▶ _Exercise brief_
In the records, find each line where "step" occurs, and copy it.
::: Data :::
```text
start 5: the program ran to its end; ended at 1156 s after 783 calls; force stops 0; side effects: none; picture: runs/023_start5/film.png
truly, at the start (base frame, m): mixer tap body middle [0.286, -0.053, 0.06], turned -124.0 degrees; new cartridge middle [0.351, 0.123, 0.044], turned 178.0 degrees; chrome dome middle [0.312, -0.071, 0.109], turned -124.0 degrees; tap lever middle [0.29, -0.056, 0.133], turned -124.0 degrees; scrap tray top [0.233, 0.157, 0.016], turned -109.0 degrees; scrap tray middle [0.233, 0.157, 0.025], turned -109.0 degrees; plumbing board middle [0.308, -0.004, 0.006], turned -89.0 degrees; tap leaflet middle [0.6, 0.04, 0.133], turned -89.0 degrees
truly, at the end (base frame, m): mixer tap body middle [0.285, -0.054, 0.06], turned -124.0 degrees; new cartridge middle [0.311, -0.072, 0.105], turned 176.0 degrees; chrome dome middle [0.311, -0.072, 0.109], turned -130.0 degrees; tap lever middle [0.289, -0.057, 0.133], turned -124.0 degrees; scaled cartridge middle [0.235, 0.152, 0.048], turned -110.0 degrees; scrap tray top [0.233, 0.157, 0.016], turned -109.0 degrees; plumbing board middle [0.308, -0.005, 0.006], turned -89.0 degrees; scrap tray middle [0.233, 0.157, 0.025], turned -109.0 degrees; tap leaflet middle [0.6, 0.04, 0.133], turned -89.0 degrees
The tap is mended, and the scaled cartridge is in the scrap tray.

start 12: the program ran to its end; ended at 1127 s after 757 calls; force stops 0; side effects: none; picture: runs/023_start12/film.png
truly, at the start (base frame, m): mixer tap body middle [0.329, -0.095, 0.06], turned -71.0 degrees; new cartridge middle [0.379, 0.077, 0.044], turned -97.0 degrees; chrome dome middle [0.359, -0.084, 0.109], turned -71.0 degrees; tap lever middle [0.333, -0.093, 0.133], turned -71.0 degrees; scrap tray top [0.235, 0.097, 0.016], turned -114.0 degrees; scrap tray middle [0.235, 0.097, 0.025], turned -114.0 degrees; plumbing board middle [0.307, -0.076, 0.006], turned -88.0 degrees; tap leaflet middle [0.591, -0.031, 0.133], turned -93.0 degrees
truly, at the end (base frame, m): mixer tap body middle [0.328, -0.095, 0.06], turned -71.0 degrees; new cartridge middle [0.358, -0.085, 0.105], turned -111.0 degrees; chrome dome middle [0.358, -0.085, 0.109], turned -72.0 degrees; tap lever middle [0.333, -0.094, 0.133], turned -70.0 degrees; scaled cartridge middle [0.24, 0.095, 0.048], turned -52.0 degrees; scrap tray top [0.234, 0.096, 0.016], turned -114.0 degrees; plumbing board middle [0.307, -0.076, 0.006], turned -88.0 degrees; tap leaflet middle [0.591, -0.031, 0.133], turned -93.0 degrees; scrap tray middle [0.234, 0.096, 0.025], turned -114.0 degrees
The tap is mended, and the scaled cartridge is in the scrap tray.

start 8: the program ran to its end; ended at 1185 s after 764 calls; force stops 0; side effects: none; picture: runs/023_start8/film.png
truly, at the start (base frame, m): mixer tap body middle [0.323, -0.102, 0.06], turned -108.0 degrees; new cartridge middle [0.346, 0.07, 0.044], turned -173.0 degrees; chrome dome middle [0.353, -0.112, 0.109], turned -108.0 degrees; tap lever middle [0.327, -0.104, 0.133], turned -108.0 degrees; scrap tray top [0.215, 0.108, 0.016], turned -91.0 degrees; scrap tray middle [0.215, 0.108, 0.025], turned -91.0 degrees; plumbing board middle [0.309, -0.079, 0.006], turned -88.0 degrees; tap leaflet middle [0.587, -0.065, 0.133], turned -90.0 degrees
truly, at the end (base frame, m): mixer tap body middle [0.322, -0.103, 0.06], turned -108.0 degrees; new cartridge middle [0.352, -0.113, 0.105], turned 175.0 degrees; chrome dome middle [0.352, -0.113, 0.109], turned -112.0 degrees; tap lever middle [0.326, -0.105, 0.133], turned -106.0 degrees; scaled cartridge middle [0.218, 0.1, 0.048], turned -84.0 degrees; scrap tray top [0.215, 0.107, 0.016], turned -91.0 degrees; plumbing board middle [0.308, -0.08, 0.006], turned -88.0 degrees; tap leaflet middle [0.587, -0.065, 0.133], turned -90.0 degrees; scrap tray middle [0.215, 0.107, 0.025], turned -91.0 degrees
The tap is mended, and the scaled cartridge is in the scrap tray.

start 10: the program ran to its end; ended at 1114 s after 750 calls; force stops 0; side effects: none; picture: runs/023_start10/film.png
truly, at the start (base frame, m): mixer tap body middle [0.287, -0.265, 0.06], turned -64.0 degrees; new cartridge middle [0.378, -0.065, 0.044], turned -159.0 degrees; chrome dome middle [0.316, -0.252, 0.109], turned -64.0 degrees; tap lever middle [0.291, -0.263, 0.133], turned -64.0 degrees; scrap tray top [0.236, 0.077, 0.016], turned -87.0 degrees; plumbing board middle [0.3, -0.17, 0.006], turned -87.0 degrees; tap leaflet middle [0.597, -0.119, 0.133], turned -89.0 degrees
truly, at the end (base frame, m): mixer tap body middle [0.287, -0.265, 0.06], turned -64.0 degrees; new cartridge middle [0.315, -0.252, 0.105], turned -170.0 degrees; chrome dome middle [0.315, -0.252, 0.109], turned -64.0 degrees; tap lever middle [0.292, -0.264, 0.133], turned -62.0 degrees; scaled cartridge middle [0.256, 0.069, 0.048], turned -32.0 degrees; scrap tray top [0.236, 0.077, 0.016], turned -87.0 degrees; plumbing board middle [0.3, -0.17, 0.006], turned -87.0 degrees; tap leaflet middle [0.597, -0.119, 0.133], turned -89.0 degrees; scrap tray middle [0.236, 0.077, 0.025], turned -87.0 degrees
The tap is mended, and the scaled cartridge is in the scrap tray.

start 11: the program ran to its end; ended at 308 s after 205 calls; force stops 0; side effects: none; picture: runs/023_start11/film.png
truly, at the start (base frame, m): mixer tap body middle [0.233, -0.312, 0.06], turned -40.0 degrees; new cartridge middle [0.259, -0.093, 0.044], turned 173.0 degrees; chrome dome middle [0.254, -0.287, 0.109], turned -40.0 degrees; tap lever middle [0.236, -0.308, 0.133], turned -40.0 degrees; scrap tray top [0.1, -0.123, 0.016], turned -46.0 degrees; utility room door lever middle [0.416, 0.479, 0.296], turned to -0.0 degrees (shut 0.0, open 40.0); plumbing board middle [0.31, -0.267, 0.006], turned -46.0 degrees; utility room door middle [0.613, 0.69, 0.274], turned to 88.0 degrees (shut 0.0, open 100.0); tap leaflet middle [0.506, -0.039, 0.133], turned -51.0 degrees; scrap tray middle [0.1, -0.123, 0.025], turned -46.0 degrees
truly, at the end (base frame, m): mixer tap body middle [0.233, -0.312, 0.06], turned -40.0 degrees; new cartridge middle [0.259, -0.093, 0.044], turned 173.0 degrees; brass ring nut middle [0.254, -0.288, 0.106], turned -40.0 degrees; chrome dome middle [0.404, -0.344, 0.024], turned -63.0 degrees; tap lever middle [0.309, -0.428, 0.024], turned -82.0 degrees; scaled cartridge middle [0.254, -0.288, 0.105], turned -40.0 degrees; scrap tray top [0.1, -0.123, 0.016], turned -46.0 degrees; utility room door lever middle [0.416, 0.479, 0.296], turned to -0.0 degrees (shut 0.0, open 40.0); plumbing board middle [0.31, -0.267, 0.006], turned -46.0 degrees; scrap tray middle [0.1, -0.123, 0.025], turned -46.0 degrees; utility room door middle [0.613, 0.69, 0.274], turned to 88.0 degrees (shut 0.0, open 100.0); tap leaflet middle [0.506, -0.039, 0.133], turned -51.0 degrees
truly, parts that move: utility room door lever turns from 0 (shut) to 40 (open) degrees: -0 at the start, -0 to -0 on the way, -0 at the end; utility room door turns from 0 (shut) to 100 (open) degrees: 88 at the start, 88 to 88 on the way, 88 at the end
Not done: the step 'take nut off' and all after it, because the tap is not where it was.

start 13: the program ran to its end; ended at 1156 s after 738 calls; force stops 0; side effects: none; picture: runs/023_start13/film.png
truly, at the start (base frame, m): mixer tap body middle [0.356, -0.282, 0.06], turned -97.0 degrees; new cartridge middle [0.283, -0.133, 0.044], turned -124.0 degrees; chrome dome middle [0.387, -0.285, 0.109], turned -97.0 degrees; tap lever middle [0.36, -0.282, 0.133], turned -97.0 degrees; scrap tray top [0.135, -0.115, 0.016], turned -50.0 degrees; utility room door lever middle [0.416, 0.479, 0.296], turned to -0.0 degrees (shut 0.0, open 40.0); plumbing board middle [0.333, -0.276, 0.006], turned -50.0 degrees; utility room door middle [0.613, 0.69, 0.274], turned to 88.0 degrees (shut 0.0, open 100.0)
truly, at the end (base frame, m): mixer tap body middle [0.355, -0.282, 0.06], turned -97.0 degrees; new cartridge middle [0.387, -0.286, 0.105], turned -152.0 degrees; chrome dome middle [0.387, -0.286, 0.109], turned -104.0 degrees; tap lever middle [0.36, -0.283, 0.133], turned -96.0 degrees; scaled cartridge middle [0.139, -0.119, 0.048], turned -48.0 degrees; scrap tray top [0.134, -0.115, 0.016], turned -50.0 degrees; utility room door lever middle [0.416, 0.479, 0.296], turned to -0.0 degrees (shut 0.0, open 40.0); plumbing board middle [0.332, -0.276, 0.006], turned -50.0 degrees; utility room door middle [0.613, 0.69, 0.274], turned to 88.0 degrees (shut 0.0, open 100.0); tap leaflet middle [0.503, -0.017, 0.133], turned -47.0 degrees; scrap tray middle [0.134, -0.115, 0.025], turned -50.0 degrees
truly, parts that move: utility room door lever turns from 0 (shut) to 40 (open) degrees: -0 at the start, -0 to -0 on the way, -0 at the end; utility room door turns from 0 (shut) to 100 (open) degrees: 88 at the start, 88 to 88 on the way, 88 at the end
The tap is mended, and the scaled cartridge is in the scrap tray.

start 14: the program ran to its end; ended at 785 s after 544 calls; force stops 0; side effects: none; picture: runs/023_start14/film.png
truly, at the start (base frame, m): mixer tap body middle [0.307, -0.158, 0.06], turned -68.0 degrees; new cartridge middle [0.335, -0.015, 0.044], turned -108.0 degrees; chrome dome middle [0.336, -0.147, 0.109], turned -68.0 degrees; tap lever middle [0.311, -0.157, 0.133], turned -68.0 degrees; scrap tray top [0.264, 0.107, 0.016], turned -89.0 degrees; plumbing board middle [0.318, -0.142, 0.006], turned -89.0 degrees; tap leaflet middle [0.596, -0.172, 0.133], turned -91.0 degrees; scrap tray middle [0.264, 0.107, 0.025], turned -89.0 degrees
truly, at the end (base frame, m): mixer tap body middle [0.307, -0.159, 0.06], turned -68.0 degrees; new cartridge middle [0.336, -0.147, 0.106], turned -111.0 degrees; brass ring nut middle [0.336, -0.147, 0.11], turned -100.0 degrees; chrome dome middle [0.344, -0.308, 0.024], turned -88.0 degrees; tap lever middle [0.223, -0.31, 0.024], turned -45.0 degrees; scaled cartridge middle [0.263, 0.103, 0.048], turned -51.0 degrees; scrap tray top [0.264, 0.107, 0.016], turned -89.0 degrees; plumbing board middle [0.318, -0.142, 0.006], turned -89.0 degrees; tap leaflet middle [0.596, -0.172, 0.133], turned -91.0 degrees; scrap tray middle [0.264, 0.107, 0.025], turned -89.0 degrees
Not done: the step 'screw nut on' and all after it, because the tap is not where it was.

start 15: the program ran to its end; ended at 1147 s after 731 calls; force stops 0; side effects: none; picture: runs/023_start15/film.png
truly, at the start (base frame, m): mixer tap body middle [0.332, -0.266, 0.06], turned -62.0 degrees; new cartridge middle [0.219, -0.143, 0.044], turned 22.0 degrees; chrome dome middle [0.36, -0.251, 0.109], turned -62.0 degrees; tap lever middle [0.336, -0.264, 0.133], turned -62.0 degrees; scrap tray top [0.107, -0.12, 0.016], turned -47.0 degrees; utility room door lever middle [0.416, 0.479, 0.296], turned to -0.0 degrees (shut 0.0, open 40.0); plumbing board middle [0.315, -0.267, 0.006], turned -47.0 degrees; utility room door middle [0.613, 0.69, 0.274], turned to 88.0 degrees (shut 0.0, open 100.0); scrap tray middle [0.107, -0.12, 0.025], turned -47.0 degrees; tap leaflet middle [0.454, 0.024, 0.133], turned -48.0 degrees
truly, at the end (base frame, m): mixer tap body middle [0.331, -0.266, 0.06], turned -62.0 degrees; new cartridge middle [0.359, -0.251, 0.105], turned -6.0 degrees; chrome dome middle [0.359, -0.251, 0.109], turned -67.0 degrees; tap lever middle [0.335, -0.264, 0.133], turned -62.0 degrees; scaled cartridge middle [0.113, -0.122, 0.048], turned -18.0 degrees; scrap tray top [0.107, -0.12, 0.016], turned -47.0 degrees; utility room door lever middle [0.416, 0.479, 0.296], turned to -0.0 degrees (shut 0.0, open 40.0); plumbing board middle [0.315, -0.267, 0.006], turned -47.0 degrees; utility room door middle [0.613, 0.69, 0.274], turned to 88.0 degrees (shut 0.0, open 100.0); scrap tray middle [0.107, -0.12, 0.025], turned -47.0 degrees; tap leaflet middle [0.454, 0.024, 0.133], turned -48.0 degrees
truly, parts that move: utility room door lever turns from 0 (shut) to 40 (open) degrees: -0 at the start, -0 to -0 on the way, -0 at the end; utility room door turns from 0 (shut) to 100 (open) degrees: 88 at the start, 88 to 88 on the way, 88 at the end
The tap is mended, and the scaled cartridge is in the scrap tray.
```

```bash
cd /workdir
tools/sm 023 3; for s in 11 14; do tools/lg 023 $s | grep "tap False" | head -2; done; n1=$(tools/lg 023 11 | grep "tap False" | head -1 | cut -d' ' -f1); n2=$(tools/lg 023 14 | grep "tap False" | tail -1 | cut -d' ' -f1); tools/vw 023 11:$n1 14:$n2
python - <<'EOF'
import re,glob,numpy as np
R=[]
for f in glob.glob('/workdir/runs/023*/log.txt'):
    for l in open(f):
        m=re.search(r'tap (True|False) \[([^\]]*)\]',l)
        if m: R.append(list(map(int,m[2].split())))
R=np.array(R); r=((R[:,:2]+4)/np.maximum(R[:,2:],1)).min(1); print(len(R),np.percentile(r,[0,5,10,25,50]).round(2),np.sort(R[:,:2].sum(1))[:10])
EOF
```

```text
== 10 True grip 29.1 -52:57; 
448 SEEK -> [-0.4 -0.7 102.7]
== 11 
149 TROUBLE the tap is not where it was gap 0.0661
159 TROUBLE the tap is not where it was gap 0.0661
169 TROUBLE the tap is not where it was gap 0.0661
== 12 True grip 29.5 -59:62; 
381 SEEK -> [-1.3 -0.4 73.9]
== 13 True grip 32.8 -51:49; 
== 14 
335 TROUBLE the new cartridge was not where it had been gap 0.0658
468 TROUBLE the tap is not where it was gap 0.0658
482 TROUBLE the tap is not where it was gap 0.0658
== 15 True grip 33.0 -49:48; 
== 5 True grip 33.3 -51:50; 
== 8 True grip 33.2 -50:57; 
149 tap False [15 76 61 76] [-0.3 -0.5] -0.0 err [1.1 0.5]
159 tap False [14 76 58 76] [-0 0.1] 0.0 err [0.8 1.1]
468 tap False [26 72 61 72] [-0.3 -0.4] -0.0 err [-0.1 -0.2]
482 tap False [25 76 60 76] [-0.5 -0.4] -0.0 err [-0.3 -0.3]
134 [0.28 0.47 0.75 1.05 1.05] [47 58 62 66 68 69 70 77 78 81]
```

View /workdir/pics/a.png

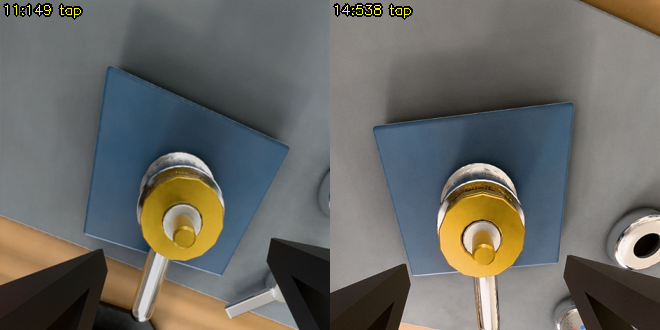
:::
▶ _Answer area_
Not done: the step 'take nut off' and all after it, because the tap is not where it was.
Not done: the step 'screw nut on' and all after it, because the tap is not where it was.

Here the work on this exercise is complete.